N-Benzylaminomethanesulfonic acid (4) was synthesized as described in [5] using 0.05 mol of benzylamine. Yield 10.00 g (~100%), white crystals, mp 144–145°C. Mass spectrum (EI), m/z (Irel, %): 91 (100) [C7H7]+., 77 (15) [C6H5]+·, 64 (50) [SO2]+., 48 (21) [SO]+.. Found, %: C 45.90; H 5.95; N 7.20; S 15.55. C8H11NO3S. Calculated, %: C 47.75; H 5.51; N 6.96; S 15.93. М 201.25.

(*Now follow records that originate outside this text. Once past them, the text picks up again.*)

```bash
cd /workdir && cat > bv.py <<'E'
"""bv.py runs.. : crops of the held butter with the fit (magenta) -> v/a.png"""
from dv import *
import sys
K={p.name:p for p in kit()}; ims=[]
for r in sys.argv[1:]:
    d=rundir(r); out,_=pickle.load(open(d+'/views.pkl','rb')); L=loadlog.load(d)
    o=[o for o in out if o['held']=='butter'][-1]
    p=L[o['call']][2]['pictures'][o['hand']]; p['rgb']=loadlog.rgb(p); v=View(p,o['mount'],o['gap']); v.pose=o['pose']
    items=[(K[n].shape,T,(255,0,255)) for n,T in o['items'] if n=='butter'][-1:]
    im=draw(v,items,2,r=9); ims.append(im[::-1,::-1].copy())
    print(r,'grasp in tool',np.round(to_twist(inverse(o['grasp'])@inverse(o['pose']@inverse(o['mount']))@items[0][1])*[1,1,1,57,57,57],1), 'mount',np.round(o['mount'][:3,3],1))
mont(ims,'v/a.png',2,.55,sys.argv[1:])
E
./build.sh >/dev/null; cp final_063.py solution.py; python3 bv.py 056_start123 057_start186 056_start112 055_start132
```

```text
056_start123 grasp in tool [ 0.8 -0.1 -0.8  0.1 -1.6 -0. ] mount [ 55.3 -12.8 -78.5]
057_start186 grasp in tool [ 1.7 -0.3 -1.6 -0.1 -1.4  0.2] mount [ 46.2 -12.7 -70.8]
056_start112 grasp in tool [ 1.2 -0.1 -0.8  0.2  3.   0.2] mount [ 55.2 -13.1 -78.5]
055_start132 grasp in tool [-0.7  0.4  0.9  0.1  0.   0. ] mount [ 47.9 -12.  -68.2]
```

N-Tris(hydroxymethyl)methylammonium hydroxymethanesulfonate (5) was prepared similarly to 1 using 0.05 mol of TRIS. Yield 11.66 g (~100%), white crystals, mp 82–83°C. Mass spectrum (EI), m/z (Irel, %): 118 (12), 114 (10), 104 (14), 102 (29), 100 (36), 90 (100) [MTRIS – CH2OH]+·, 83 (21), 73 (11), 72 (11), 71 (31), 70 (35), 64 (31) [SO2]+·, 60 (60), 56 (15), 54 (13), 48 (13) [SO]+., 43 (12), 42 (70), 41 (20), 30 (54), 29 (20). Found, %: C 32.58; H 8.29; N 7.42; S 17.89. C5H15NO7S. Calculated, %: C 32.42; H 8.16; N 7.56; S 17.31. M 185.07.